Converging genomics, diagnostics and
therapies lead to personalized medicine but many hurdles
scientific, regulatory, financial etc. must be overcome.
Another issue is changing regulatory
environment. Historically medical devices and pharmaceutical
sectors are operated under different sets of regulations in most
developed countries. Regulators are now reviewing existing
regulatory pathways as great number of innovative combination
products appear on the market and in R&D pipeline offering
challenges for any regulatory agency because of differing views of
timelines, policies, development cycles and multiplicity of
configurations. The normal review paradigm is difficult to apply
to combination products because of their interactions.

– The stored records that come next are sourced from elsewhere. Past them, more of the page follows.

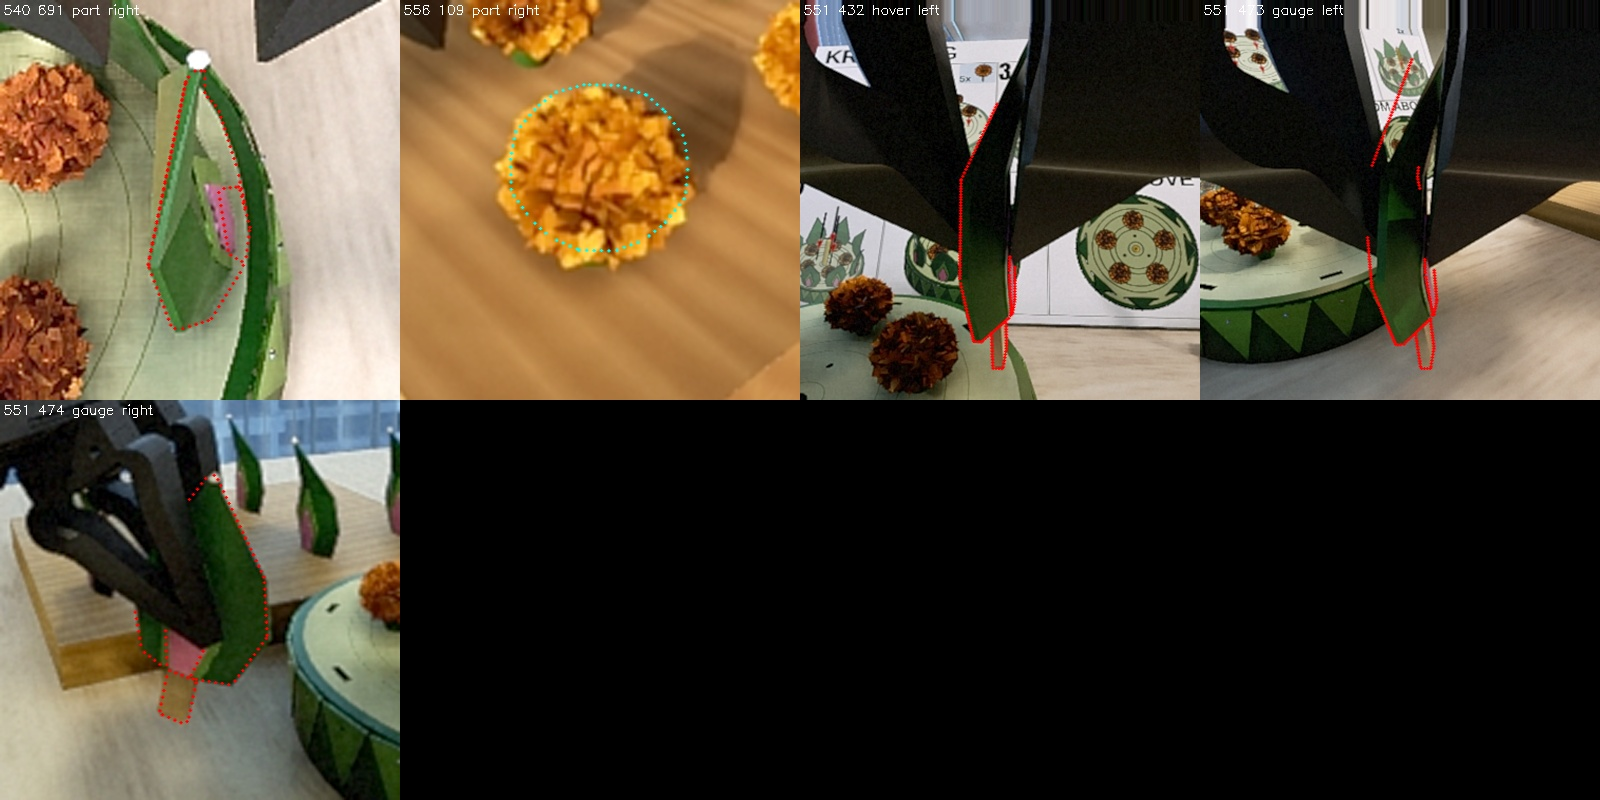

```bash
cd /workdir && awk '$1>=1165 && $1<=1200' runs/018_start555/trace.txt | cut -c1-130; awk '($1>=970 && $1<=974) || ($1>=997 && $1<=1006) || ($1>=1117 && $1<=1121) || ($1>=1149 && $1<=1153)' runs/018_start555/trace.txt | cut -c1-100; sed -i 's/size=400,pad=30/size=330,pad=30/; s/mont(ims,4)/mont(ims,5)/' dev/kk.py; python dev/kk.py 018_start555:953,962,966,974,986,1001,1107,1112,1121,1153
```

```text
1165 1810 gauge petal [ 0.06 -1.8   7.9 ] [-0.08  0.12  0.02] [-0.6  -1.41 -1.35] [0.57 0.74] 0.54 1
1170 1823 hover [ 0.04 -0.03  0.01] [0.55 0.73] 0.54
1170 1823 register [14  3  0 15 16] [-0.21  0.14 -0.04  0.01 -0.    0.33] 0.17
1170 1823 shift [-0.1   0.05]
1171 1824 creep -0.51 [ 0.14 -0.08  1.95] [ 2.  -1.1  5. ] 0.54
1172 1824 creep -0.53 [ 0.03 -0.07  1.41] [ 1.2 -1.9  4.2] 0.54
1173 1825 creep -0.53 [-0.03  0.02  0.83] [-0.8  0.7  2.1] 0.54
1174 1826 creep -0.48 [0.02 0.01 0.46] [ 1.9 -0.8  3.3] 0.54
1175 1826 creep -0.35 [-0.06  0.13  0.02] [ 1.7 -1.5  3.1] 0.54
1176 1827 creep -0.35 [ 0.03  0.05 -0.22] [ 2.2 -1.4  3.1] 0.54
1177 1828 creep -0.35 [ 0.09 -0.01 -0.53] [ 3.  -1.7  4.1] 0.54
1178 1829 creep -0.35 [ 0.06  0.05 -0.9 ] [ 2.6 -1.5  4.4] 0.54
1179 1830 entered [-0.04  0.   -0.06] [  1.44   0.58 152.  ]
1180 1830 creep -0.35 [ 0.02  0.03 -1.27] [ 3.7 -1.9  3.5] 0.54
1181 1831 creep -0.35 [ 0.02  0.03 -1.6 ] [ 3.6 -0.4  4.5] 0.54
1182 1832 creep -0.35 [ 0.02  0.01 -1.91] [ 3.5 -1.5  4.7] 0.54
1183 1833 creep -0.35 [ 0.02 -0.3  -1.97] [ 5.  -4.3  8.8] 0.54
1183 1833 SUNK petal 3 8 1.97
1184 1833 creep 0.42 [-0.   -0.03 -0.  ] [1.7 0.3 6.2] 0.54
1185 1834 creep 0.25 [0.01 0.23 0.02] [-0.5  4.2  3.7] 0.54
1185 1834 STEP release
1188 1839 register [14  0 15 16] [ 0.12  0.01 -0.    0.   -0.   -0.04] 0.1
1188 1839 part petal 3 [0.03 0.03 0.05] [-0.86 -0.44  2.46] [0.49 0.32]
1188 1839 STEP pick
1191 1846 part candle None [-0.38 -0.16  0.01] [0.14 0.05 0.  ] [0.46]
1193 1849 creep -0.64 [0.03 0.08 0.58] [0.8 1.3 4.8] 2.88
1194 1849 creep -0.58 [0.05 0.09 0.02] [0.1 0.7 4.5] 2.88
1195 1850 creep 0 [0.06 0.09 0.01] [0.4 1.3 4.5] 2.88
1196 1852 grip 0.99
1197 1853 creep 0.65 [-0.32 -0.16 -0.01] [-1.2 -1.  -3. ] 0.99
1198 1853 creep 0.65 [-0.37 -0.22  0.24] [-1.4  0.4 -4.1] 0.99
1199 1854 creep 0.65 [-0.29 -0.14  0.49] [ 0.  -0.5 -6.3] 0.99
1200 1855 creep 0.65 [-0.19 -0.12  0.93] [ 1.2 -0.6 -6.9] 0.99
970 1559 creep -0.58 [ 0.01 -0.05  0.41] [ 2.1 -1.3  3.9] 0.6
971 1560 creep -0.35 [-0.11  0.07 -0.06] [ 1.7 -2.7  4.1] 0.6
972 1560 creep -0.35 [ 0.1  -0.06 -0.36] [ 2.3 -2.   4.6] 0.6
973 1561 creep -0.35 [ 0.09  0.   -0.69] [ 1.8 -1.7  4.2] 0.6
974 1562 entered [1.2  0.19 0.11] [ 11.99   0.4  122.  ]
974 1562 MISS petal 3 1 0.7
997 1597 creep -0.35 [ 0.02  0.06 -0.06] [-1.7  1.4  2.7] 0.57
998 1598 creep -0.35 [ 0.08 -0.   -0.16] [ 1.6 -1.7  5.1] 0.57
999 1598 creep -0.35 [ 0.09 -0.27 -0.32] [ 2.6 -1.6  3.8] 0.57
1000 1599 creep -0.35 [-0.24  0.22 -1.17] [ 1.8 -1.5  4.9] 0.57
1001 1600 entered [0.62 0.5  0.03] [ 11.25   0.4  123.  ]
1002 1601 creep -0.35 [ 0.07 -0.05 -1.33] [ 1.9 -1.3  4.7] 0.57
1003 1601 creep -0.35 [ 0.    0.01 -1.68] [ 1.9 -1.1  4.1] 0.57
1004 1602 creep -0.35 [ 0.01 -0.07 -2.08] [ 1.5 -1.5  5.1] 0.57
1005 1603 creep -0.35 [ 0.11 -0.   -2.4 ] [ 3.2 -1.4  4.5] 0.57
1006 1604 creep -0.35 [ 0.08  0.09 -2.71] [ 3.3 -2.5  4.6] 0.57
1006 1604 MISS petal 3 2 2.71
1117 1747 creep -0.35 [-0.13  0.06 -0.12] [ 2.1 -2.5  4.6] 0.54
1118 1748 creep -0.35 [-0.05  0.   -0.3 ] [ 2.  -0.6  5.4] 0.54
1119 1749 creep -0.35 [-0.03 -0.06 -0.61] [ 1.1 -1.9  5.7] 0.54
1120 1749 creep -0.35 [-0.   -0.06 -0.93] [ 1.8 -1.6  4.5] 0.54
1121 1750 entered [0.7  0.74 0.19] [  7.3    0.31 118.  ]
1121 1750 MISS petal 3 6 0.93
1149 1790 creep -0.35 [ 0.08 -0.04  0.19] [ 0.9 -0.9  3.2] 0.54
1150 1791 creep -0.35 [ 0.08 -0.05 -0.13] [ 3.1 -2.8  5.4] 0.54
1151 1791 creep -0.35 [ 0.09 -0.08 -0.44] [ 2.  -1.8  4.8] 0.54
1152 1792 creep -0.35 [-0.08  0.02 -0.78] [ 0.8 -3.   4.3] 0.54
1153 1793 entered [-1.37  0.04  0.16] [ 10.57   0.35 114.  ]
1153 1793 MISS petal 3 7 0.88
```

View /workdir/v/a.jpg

The third is product development
path wherein integration of research stage combination
technologies & product development program is risky and tends to
entail higher development and manufacturing costs. In addition,
using components from disciplines not part of the core business
require complex management structures and collaboration with
unfamiliar business partners. This complexity, combined with
higher costs of regulatory compliance, slows the introduction and
increases the entry costs of new technologies.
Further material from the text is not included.